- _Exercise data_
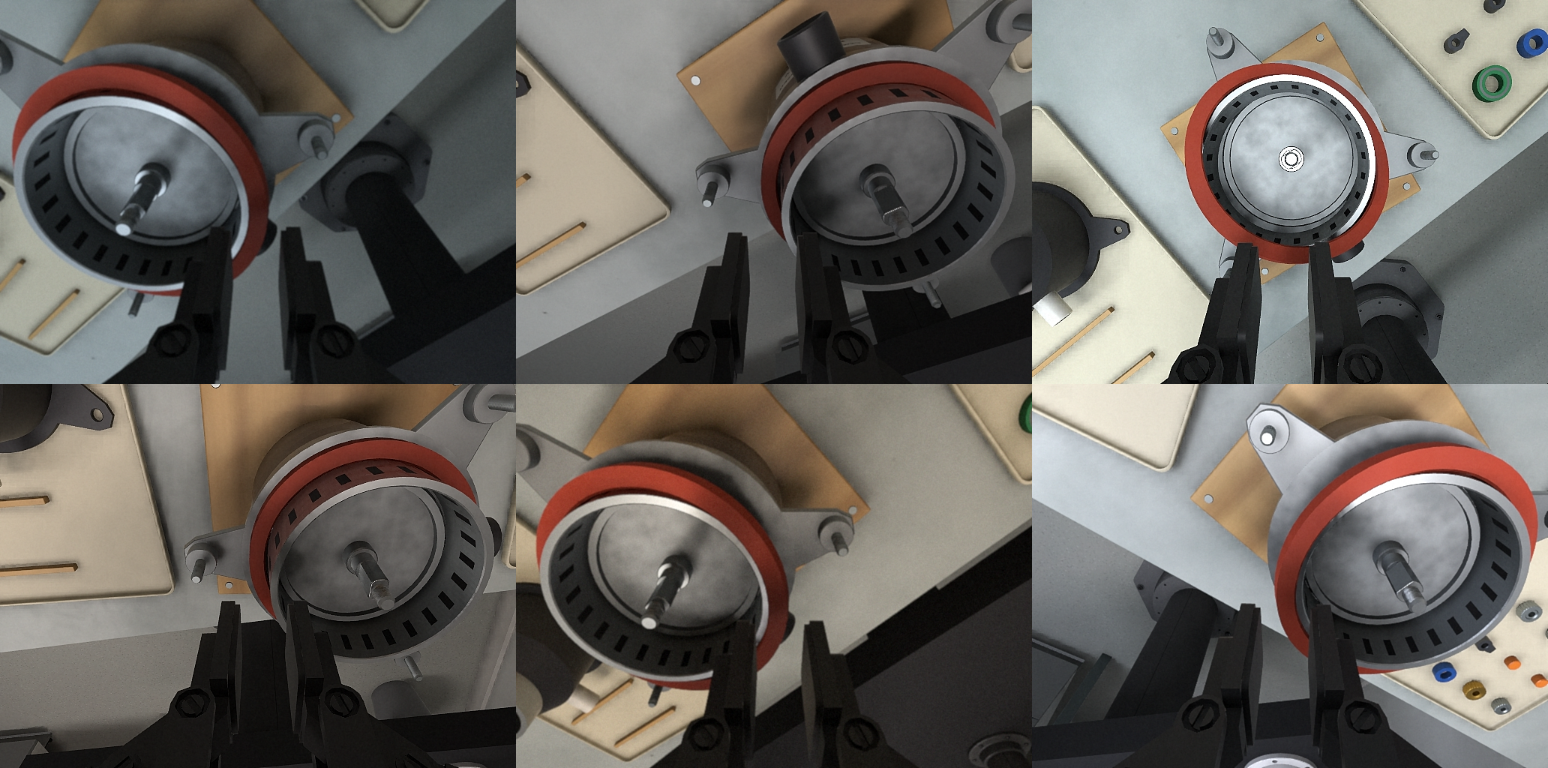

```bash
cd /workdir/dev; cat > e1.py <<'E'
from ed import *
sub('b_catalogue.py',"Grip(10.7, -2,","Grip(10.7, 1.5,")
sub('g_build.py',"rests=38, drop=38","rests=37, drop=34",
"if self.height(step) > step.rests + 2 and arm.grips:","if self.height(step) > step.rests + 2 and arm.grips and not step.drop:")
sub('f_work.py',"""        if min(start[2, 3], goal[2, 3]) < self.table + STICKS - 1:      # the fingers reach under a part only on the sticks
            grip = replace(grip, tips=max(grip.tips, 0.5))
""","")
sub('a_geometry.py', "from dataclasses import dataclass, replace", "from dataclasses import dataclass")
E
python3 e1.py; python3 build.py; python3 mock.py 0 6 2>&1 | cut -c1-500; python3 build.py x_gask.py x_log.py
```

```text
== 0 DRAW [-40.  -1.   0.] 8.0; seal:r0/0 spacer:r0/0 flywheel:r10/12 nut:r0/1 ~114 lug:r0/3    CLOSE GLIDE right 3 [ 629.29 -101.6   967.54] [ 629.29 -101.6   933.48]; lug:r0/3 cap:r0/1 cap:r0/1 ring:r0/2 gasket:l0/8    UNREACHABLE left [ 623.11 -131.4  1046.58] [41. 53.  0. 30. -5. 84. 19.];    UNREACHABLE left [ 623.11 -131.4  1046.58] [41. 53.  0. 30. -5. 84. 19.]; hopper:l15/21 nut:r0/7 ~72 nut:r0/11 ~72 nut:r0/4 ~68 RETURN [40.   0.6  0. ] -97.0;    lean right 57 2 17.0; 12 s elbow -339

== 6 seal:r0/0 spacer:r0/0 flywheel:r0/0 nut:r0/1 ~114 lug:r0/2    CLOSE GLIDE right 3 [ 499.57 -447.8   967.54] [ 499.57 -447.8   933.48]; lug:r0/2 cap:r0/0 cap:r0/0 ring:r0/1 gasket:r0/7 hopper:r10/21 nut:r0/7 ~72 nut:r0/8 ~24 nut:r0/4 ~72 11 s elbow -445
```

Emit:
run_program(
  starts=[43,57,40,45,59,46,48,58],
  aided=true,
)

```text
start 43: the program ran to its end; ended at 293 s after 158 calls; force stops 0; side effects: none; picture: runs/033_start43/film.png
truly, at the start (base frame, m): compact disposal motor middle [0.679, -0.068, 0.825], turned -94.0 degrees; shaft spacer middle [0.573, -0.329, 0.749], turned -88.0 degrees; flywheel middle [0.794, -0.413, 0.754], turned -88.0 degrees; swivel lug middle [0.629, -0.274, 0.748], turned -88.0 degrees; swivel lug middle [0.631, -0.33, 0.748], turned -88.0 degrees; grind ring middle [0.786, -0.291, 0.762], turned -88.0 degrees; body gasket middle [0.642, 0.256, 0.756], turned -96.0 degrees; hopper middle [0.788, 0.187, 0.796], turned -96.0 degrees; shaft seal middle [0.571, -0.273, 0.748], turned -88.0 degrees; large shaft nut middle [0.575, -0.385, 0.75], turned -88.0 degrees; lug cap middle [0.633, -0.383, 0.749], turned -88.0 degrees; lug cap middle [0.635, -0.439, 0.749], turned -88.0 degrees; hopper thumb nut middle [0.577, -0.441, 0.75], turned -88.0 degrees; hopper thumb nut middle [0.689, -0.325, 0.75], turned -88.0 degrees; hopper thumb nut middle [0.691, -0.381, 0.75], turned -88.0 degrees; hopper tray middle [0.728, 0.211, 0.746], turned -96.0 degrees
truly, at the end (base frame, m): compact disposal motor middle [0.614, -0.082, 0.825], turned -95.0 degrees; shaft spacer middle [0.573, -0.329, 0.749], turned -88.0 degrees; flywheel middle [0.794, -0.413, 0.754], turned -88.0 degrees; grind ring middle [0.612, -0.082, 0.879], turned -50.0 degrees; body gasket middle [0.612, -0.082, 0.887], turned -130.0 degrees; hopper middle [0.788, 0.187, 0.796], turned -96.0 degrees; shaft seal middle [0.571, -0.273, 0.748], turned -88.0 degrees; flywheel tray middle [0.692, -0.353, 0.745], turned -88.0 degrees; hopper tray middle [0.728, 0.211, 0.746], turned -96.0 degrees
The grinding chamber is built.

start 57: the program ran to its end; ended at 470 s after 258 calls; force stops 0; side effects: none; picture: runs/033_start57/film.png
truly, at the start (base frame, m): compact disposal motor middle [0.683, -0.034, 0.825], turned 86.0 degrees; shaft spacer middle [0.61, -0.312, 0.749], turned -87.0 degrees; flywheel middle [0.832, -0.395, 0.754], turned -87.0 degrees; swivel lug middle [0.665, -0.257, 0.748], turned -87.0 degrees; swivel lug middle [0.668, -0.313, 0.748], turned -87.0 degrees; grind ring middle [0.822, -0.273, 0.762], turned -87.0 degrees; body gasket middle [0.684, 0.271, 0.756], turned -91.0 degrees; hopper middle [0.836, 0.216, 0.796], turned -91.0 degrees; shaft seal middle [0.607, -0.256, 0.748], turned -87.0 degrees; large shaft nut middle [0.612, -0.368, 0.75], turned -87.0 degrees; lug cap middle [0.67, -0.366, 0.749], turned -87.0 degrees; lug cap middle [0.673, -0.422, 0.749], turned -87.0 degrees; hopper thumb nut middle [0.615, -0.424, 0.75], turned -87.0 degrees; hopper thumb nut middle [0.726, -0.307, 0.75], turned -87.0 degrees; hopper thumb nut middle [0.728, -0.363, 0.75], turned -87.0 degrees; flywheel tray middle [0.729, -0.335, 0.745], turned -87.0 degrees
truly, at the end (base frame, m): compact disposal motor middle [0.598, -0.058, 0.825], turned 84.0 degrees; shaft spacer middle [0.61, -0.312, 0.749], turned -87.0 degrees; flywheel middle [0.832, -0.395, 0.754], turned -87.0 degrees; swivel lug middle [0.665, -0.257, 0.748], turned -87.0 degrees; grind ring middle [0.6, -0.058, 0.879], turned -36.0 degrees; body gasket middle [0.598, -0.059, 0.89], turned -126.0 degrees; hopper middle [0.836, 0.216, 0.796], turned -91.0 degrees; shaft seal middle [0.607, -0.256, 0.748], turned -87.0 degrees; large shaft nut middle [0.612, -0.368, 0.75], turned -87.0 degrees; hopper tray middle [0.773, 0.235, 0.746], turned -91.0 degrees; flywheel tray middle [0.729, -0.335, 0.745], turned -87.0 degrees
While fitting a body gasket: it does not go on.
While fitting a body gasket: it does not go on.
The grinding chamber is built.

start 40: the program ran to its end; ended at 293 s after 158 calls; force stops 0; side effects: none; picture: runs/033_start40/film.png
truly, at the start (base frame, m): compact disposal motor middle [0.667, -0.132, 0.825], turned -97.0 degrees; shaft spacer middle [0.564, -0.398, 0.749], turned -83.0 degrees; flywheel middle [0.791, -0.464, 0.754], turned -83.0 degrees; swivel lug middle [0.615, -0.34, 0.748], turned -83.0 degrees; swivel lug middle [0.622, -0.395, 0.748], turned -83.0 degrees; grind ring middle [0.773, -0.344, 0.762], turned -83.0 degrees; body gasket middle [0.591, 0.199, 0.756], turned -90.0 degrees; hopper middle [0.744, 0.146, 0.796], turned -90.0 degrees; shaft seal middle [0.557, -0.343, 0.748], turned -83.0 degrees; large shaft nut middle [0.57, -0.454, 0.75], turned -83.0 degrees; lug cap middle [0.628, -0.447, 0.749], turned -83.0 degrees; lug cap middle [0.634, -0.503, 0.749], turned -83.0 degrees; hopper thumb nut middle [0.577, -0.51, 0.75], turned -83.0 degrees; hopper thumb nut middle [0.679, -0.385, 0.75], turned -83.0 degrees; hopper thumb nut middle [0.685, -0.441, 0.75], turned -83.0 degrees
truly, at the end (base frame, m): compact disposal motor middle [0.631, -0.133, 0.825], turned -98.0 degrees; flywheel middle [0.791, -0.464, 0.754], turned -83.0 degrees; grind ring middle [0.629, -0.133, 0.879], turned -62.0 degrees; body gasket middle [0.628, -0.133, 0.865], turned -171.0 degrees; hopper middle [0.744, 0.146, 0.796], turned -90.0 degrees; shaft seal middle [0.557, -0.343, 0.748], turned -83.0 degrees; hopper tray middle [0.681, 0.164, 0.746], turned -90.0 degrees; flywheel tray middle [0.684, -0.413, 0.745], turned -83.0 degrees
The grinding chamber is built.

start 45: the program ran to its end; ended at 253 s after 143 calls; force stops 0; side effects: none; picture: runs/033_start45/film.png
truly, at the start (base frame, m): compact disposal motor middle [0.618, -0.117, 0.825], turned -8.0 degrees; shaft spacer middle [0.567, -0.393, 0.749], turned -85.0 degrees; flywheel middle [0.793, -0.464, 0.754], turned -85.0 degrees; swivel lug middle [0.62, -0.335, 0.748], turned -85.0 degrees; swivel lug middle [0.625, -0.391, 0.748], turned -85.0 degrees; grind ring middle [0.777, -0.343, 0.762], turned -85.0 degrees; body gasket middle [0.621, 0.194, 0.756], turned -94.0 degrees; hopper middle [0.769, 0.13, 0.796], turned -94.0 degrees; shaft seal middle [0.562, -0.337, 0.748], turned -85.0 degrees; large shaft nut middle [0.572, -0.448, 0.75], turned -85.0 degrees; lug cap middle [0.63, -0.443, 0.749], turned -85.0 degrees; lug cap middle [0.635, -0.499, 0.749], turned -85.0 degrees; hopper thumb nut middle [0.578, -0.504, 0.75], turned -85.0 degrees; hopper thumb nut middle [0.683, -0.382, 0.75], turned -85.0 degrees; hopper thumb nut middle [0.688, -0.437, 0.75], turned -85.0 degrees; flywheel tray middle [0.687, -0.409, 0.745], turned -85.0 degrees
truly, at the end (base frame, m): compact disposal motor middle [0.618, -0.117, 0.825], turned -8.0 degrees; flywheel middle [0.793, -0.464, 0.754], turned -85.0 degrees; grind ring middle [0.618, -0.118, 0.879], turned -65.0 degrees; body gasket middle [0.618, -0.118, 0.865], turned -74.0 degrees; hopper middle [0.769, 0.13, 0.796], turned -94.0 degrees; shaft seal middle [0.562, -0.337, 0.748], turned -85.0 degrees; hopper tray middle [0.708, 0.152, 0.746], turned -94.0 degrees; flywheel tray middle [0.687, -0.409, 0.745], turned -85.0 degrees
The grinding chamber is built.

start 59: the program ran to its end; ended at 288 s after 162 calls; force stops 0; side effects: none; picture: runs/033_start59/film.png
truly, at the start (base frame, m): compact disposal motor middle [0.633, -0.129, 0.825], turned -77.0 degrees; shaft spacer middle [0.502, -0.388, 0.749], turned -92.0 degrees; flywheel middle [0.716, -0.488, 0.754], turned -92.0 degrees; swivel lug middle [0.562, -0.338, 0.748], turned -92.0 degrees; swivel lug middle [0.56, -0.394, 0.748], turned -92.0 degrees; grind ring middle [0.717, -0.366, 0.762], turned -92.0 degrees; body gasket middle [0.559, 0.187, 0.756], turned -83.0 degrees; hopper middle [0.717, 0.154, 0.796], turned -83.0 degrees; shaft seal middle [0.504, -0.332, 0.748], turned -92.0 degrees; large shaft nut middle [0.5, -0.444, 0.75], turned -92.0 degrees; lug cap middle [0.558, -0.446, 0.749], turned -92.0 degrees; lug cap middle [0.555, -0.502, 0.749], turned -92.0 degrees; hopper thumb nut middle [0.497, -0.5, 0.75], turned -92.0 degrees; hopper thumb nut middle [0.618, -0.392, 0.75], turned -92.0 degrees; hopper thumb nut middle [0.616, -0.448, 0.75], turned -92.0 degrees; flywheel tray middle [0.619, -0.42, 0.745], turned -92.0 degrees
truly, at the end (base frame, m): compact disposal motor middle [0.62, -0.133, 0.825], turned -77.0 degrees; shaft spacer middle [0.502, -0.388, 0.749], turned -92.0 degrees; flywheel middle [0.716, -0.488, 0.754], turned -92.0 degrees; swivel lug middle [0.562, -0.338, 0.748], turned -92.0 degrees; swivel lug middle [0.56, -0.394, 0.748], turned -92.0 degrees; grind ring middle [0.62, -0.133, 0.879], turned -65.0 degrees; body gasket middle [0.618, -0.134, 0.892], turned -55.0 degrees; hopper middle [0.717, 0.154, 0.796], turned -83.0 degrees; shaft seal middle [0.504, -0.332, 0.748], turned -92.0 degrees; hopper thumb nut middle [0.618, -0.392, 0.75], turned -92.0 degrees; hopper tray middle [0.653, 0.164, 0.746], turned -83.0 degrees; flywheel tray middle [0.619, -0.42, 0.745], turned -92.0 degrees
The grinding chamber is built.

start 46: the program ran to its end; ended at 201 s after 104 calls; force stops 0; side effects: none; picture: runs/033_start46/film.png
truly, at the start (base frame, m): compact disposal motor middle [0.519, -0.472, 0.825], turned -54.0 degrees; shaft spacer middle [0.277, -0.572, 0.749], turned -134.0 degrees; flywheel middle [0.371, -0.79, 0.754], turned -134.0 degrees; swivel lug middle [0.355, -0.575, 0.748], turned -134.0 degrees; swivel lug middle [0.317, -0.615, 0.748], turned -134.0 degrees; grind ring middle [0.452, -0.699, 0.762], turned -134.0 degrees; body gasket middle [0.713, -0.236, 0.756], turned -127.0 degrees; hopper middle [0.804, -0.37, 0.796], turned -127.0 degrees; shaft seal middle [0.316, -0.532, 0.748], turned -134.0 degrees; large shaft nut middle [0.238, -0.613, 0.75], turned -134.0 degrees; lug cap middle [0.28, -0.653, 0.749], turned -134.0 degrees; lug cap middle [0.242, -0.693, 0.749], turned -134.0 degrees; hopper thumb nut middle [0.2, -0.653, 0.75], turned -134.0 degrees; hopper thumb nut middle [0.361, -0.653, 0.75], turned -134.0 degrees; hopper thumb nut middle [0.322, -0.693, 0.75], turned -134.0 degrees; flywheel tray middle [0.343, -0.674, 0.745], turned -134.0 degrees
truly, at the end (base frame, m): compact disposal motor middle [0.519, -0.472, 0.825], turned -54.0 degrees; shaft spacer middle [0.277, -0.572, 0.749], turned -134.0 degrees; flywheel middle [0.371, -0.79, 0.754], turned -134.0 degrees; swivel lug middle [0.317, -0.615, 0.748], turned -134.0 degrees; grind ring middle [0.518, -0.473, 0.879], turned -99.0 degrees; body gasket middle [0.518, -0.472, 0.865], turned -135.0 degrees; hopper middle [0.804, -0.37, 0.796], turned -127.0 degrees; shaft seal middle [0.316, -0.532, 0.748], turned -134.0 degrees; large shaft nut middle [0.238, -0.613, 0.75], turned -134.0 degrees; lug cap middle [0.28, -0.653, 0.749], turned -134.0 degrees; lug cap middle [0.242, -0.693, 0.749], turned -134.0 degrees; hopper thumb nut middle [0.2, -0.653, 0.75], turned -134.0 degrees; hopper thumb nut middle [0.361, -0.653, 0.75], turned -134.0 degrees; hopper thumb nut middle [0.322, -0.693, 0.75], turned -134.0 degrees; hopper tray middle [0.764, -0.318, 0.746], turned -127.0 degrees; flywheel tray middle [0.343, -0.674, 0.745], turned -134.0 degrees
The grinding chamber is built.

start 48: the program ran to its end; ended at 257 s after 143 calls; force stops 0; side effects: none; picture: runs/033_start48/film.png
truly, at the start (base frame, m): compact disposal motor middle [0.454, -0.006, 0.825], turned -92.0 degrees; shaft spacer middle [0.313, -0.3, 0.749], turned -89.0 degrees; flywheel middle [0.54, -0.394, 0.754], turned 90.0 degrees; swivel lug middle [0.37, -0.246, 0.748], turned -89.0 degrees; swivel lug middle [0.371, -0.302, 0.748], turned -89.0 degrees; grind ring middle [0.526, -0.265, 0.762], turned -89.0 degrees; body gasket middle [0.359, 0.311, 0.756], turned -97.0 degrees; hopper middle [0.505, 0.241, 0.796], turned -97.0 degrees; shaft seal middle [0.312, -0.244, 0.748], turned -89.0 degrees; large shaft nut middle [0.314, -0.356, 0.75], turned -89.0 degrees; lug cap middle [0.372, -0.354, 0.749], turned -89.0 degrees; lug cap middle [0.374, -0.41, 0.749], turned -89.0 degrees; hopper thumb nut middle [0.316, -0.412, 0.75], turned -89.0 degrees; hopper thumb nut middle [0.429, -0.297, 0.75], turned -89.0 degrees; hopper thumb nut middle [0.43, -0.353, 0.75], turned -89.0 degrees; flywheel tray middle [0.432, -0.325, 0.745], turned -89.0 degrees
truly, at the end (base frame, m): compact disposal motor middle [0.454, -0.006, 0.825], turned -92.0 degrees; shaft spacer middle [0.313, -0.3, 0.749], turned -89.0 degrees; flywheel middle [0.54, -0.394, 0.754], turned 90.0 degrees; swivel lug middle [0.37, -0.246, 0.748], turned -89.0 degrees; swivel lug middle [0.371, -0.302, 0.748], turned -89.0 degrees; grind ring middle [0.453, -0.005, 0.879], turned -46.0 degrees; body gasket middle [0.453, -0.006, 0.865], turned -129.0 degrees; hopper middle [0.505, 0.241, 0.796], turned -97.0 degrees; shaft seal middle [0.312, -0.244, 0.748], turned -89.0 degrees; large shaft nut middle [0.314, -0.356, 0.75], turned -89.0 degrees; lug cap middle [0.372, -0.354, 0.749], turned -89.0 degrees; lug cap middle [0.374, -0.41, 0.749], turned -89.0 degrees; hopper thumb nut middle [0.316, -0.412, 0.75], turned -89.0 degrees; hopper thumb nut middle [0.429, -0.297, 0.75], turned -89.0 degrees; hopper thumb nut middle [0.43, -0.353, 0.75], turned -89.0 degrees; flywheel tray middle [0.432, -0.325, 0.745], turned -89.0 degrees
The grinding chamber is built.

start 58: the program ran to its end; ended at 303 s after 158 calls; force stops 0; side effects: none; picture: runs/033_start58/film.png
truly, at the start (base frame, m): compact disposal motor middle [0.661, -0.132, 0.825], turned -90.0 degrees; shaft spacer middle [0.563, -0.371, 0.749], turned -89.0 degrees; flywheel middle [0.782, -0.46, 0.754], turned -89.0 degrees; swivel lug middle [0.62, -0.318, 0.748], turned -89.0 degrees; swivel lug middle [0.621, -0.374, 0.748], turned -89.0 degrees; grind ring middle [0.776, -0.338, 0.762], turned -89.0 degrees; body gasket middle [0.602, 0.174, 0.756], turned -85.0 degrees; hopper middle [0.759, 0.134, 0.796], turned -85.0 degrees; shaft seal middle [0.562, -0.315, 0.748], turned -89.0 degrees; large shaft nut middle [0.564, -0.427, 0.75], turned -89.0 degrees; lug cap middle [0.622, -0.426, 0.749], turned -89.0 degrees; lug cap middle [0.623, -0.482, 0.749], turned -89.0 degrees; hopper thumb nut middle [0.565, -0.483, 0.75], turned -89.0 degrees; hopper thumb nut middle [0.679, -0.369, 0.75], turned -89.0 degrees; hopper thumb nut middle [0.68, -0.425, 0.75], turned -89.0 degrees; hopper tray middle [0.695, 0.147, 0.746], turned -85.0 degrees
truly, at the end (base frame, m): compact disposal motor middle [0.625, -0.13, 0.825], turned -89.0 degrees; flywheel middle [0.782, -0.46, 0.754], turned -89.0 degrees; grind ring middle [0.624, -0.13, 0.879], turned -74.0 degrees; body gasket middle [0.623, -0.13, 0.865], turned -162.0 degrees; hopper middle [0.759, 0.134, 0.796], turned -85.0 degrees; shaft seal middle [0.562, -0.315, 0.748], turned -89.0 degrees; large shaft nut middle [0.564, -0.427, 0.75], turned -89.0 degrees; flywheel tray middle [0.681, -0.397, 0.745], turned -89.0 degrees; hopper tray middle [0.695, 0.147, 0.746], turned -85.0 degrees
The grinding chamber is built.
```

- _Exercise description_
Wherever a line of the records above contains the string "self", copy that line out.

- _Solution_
"if self.height(step) > step.rests + 2 and arm.grips:","if self.height(step) > step.rests + 2 and arm.grips and not step.drop:")
sub('f_work.py',"""        if min(start[2, 3], goal[2, 3]) < self.table + STICKS - 1:      # the fingers reach under a part only on the sticks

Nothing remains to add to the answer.